Just as happens after floods and hurricanes that turn out not to be catastrophic, it’s easy to get complacent when a flu scare turns out not to be a disaster.
“There are many, many examples of old diseases returning with a vengeance,” Hughes said. “If you haven’t learned to expect the unexpected, you haven’t been paying attention.”
A third-world municipal dump is the perfect breeding ground for zoonotic disease
Pigs have turned out to be an almost perfect host for these mutations. A virus that has been limited to one particular species of wildlife, and that would have a hard time infecting humans, can often easily find a good new home in a pig.
And because pigs are also physiologically quite similar to humans in many ways, the newly mutated virus can then make the easy leap to a third strain that can be deadly to humans.
That’s what happened in the outbreak of swine flu in 2009, when pigs at a U.S.-owned factory farm in Mexico picked up bird flu from some migrating flocks, enabling the virus to take on a new form that was then transmitted to factory workers. It wasn’t, for the most part, a killer strain. But that was basically another lucky break. How many of those can there be before we hit the anti-jackpot?
In the 2006 outbreak of E. coli from spinach fields in California, it wasn’t the spinach that was to blame; it was bacteria from a cattle operation upstream that found their way into the water supply and onto the spinach – a very simple interaction among animals, the environment and us humans.
Climate change is a major factor
Climate change is a factor, too. More and more animals in the wild are on the move as they seek out cooler climates and try to escape the growing number of droughts, floods and heat waves that leave them without homes and food. These include small insects like ticks and mosquitoes that area also carrying diseases to new locations.
All of this is bringing together scientists from different domains of human, non-human and environmental health.
One organization at the forefront of this is One Health, which is “dedicated to improving the lives of all species – human and animal – through the integration of human medicine, veterinary medicine and environmental science.”
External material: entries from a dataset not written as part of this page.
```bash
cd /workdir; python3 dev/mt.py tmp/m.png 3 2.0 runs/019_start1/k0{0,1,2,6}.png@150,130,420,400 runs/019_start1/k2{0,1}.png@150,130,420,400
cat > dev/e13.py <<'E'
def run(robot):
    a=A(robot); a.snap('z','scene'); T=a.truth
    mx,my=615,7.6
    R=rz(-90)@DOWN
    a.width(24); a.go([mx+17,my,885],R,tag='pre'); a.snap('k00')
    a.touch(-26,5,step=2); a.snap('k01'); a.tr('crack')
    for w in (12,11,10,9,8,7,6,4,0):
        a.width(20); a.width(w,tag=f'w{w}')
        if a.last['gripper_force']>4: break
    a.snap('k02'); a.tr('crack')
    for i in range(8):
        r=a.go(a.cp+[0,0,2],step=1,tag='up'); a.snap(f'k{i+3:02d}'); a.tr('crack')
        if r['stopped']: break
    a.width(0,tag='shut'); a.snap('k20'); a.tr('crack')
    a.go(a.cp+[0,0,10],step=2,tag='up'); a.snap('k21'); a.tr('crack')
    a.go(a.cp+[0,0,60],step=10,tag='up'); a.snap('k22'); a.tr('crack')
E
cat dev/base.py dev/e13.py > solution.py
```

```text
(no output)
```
While the primary focus of organizations like One Health is protecting humans, there’s a recognition that unless we protect other animals and the whole ecosystem, we simply cannot protect ourselves. What’s good for them is good for us, and what’s bad for them can be even worse for us.
Companion animals may be at risk
No animals are exempt from the overall danger. During recent outbreaks of bird flu and swine flu, there were reported cases of companion animals contracting the viruses.
Tracey McNamara was a veterinary pathologist at the Bronx Zoo when, in August 1999, a disease she’d never seen before started causing birds of all kinds to literally fall out of the sky. West Nile Virus had arrived in the western hemisphere. One of her concerns is that people who don’t interact much with wildlife but who have pets at home is that these, too, could be at risk – and could then pose a risk to humans.
“The next infectious disease could emerge in a dog or a cat, or maybe some exotic species housed at a zoo,” she said.
Meanwhile, bird flu is still being incubated on farms and in markets that are perfect places for disease to spread.
Chickens and other birds are crammed together in cruel and filthy conditions, where they also pass the virus to ducks, geese and swans as they migrate around the world.In 2006, New Scientist reported that bird flu had become “the biggest outbreak of an animal disease ever recorded.” It’s only grown since then.
The scientists of One Health and other organizations want to prevent these diseases before they can take hold. More than anything else, that’s going to mean bringing an end to cruel farming practices and fostering a new relationship of respect toward all animals.